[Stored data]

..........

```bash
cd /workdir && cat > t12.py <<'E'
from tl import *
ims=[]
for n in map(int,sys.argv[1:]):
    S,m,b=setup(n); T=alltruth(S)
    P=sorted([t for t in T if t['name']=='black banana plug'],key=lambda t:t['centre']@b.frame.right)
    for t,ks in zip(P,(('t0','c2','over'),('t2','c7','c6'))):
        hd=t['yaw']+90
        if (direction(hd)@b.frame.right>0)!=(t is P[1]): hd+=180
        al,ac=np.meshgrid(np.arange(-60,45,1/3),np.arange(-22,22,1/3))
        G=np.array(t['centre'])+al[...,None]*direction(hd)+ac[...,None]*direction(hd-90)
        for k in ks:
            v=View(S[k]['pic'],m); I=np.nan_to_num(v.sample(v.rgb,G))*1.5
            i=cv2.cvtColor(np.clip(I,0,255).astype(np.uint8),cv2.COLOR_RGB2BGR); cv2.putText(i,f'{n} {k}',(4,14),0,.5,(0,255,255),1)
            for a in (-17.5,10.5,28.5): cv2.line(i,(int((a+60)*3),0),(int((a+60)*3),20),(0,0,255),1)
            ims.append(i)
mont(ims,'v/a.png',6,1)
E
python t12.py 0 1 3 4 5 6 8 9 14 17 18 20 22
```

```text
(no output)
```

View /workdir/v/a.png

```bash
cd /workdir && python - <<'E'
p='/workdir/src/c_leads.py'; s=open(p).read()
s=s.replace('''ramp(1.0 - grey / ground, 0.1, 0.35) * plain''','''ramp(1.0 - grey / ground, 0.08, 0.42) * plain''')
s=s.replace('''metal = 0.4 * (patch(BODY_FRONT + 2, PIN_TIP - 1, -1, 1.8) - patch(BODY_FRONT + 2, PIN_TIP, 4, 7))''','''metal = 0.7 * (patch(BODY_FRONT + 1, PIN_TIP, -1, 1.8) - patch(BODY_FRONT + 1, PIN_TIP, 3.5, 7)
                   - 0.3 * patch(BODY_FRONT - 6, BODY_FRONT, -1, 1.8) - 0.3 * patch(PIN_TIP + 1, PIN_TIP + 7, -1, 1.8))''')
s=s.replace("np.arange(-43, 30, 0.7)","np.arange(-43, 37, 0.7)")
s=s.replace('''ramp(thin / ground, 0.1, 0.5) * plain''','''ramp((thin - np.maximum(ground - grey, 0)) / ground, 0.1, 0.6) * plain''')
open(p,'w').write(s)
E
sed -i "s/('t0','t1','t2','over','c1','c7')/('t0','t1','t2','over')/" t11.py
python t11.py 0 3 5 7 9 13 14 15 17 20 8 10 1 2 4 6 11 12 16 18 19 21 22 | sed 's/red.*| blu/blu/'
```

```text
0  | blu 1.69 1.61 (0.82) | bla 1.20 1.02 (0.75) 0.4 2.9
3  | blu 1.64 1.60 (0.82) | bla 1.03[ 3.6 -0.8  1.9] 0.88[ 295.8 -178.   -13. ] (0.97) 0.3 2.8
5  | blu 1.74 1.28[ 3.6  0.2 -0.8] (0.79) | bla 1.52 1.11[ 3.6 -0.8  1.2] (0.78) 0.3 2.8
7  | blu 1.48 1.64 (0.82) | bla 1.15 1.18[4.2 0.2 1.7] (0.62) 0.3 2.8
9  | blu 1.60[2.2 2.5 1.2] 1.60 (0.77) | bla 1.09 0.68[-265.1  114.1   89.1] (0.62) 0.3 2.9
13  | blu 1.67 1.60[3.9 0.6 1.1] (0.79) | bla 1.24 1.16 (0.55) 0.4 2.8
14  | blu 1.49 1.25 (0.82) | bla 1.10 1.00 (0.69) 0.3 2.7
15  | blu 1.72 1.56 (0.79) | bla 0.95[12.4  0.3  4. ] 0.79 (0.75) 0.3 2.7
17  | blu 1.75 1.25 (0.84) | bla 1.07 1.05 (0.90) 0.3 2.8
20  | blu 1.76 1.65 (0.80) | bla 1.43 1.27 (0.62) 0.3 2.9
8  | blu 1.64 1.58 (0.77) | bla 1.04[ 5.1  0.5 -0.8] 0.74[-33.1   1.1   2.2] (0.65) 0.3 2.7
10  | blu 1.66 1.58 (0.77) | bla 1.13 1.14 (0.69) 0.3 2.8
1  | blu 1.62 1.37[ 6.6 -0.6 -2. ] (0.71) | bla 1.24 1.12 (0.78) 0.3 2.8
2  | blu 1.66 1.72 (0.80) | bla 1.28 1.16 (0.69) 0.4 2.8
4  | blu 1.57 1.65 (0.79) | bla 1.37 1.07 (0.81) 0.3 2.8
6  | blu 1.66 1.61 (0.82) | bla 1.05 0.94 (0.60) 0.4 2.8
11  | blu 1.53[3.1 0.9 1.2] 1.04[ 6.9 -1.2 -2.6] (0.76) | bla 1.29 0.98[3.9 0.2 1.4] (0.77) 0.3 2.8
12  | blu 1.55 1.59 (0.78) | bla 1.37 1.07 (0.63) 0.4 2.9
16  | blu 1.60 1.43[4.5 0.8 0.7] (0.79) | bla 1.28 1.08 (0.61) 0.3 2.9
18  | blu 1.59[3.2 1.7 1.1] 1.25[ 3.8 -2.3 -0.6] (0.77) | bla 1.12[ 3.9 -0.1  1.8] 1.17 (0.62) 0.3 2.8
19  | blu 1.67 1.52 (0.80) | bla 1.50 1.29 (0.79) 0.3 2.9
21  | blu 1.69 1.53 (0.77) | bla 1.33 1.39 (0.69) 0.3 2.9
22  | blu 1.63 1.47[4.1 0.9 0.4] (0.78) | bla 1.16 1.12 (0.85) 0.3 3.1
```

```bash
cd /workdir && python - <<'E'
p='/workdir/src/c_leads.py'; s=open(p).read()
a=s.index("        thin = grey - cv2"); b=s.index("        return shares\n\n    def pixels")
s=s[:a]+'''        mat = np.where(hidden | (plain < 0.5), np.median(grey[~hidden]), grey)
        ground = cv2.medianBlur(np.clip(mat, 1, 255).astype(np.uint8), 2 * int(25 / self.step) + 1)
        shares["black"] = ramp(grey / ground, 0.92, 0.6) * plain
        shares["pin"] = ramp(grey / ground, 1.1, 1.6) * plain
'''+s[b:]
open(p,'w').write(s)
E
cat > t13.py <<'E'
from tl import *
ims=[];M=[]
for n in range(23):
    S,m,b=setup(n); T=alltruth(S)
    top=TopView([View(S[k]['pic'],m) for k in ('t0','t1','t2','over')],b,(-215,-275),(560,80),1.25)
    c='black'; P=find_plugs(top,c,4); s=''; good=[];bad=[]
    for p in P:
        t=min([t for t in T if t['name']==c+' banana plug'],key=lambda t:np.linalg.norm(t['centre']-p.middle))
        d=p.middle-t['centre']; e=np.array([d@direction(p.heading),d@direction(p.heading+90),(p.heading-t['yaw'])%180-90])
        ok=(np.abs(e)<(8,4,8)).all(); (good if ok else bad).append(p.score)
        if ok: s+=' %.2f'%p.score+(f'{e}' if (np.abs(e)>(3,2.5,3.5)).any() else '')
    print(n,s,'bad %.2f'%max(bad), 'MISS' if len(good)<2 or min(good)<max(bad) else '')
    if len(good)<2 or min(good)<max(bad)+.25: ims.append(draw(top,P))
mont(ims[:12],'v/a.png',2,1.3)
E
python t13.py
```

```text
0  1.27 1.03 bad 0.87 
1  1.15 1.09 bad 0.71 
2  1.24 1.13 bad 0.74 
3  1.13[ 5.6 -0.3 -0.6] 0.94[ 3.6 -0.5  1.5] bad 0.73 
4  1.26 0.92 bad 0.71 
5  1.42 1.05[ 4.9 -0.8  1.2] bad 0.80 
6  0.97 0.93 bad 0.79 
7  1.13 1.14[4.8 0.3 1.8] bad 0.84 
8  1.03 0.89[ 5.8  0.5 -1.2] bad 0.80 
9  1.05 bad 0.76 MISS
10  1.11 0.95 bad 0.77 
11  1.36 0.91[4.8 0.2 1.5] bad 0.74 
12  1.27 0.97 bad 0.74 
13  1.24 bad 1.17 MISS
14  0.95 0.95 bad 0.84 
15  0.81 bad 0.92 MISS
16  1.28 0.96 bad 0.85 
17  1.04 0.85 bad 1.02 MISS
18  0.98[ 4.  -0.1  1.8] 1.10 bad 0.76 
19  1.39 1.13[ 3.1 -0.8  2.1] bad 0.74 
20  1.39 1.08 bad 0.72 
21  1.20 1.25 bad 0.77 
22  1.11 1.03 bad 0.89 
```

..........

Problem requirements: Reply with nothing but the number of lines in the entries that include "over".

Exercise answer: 3